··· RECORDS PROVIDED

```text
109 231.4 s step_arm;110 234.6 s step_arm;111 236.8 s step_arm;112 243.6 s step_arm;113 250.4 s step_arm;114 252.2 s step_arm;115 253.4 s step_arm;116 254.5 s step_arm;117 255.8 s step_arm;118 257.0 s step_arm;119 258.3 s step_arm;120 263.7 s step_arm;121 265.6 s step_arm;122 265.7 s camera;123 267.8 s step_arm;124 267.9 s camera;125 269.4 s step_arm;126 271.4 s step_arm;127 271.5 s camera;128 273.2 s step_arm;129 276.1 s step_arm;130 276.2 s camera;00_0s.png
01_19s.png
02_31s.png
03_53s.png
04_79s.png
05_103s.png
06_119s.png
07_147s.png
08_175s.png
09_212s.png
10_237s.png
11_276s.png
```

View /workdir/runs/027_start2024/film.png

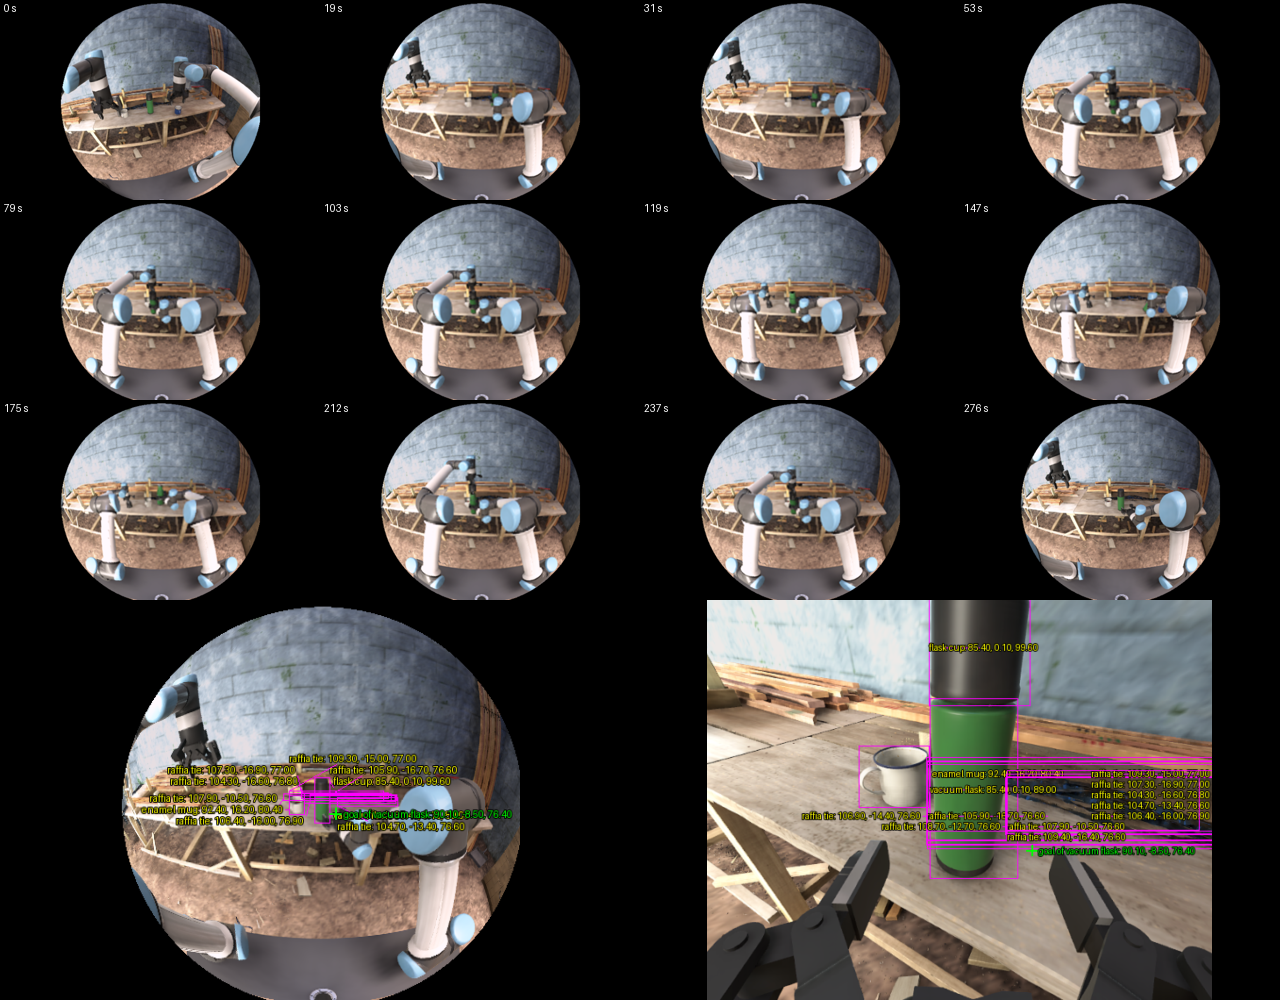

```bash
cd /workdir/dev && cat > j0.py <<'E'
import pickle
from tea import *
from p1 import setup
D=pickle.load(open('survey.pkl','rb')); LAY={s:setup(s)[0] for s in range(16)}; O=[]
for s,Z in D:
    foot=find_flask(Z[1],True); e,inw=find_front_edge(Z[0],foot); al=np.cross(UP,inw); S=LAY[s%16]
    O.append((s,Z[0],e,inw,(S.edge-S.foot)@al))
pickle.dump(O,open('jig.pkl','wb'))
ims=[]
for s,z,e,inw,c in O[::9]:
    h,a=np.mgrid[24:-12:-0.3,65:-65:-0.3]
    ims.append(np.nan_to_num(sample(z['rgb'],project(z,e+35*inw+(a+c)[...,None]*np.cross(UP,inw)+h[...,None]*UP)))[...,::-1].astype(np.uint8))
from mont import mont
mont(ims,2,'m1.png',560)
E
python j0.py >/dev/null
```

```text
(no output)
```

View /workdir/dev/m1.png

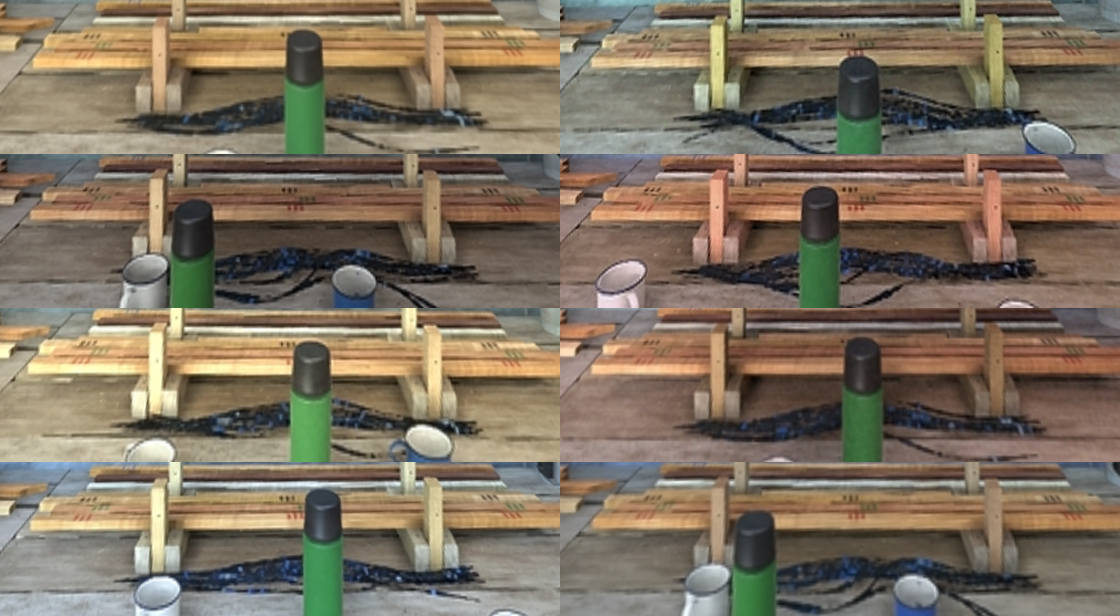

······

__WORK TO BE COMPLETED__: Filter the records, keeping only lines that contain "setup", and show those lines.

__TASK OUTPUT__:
from p1 import setup
D=pickle.load(open('survey.pkl','rb')); LAY={s:setup(s)[0] for s in range(16)}; O=[]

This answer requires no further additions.